One thing I love about diving is the surprising variety of colours to see. Closer to the surface at about 3 metres depth, the coral starts off rather pastelly and not particularly colourful. The fish are also somehow less colourful up here. Here’s where I admire the beautiful clear blue of the sea or observe the interesting textures of the coral.
Then just slightly deeper and the colourful fish start popping out. It’s faintly surprising that entire schools of fish can be an intense electric blue with bronzed yellow fins.
Alternatively, they could be bright magenta, standing out brilliantly against the sometimes drab coral.
Then there are the slightly bigger and less colourful but no less flamboyant-looking pyramid butterflyfish. They somehow look like company logos swimming around in loose schools.
There are also bigger fish that hold plenty of colour, like this pair of bright red crescent-tail bigeyes that stared miserably out at my camera.

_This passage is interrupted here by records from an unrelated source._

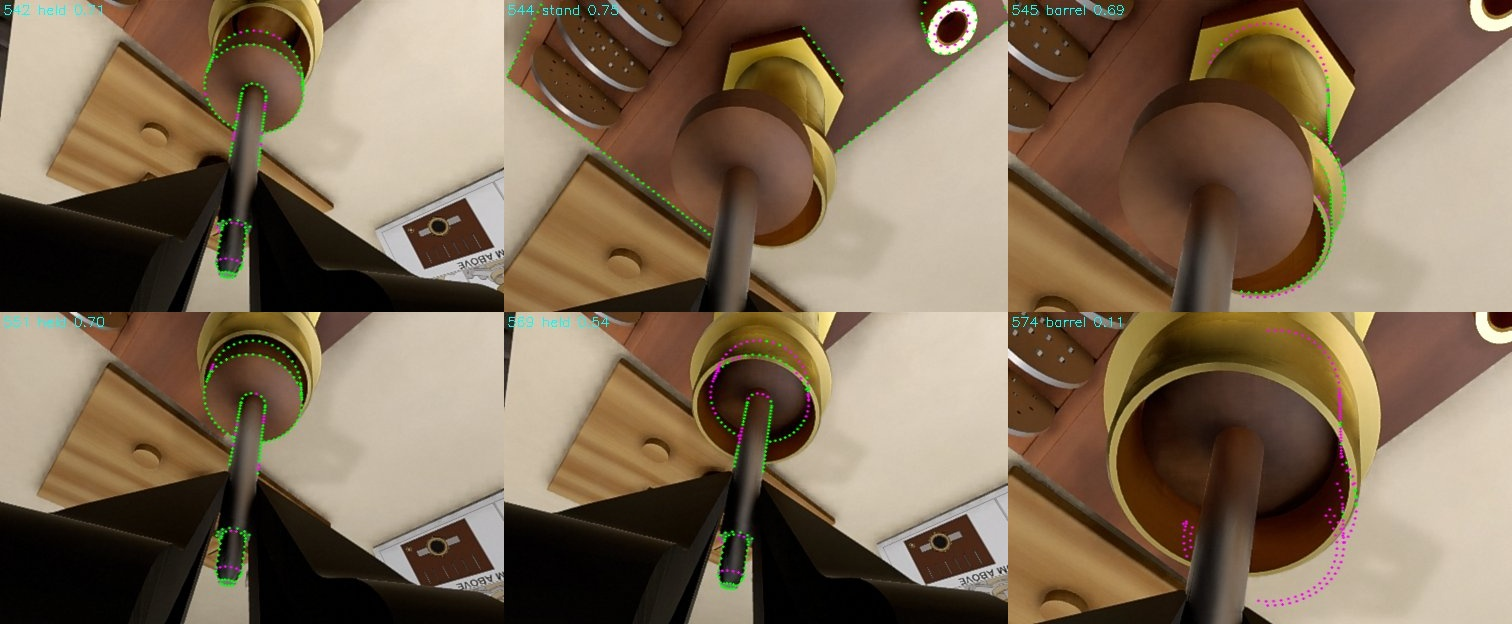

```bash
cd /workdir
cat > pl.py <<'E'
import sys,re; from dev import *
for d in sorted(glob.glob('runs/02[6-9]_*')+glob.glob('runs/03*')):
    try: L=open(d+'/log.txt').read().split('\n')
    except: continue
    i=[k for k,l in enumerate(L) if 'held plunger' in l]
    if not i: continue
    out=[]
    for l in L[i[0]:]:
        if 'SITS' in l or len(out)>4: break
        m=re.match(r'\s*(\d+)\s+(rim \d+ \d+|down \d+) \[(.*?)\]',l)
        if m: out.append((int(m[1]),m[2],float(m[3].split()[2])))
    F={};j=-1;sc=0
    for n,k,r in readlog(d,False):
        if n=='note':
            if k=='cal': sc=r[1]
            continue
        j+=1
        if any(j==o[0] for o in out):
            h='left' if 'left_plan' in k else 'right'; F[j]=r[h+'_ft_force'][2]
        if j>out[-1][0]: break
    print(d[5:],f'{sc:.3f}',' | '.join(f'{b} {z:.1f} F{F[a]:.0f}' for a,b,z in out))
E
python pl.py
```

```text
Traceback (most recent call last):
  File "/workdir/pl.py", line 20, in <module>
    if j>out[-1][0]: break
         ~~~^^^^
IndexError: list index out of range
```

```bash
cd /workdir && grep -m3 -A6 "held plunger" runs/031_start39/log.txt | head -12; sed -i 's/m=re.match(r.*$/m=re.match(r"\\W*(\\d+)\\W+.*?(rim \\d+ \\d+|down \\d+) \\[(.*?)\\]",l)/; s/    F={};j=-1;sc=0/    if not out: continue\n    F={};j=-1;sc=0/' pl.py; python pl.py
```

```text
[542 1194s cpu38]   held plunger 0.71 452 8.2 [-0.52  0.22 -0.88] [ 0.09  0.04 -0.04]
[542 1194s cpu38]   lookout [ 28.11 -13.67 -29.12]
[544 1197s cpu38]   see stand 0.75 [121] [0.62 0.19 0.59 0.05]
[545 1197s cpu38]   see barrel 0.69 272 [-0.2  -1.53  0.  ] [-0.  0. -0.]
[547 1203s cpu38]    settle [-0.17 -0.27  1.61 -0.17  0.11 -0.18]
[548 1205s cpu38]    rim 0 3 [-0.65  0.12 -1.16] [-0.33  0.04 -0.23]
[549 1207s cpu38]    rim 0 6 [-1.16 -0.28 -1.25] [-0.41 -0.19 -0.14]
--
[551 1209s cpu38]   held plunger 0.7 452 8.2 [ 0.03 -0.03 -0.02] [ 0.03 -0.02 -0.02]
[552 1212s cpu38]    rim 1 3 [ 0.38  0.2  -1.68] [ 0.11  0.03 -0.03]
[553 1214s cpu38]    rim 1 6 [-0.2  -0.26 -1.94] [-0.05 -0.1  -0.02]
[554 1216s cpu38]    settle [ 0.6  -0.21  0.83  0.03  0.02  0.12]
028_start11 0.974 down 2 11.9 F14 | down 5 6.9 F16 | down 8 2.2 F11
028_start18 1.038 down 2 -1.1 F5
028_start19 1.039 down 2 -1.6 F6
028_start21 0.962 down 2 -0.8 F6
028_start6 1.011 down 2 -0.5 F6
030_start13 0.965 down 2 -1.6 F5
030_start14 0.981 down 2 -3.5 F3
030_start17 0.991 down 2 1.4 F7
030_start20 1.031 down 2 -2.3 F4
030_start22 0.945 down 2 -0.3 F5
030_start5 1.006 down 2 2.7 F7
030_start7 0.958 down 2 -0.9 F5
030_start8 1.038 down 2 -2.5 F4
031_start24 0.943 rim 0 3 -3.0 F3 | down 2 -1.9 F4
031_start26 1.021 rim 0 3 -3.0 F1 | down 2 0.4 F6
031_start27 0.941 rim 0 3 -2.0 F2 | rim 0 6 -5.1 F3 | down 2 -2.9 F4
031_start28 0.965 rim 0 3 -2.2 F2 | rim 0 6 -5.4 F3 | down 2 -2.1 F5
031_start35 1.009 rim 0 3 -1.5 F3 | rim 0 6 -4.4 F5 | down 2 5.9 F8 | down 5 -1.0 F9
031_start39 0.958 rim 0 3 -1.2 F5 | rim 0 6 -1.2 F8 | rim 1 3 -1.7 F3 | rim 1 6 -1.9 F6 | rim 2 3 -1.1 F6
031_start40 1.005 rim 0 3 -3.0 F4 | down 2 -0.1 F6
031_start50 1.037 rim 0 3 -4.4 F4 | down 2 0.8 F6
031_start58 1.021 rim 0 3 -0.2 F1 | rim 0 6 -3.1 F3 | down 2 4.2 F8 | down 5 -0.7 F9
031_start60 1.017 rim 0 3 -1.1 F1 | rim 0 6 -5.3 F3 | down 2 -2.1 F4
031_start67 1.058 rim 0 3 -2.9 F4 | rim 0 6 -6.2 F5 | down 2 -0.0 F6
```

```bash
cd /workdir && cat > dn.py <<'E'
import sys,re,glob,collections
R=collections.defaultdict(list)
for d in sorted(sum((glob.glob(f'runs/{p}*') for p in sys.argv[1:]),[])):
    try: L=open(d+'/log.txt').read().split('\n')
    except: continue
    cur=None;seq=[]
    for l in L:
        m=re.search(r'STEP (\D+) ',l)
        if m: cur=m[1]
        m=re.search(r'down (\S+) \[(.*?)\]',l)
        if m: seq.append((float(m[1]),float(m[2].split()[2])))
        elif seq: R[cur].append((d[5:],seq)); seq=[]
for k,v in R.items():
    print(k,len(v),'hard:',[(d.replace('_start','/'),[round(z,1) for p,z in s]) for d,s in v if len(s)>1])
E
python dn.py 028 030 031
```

Their colourful background didn’t help lift their mood at all. How sad to have a permanently downturned mouth.
One of the more cheerful looking fish is the aptly named fire dartfish, that stands out so prettily against the white sandy area it likes to live in.
Against the more colourful coral background, there are the pictus blenny, looking incongruously like a yellow-tailed Homer Simpson, and the royal dottyback, showing off its magenta and bright yellow colouring.
In the coral itself are Christmas tree worms, like this pretty yellow version.
A real treat is to come across a whole range of colours on one piece of coral. Here, the worms are white-edged brown, bright pink, electric blue and yellow.
Others living off the coral include this sea cucumber lined brightly in vermillion. Its stripes work well with its nobbly skin.
My perennial favourites of bright orange clown anemonefish are another colourful highlight of diving. Here, a whole family looks up expectantly out of dusky pink-brown anemone.
In blue-tinged green anemone, the very slightly purplish pink anemonefish looks out more dolefully.
A much tinier fish, the translucent red whip coral goby lives on fiery red whip coral, shyly looking everywhere but the camera.
Then at night slightly more colours come out. The blue on this scrawled filefish comes out decently against the reds of the coral.
And the vermillion, brown and white of the twinspot lionfish come out dramatically against the slightly more muted coral.
We had our own colours too. As a contrast from the usual black of neoprene wetsuits, DC and I went for red fins, which appeared purplish when deeper as the water absorbed the red light.
And I decided more colour is always good, and wore my bright pink dolphin hood to match the colourful underwater life.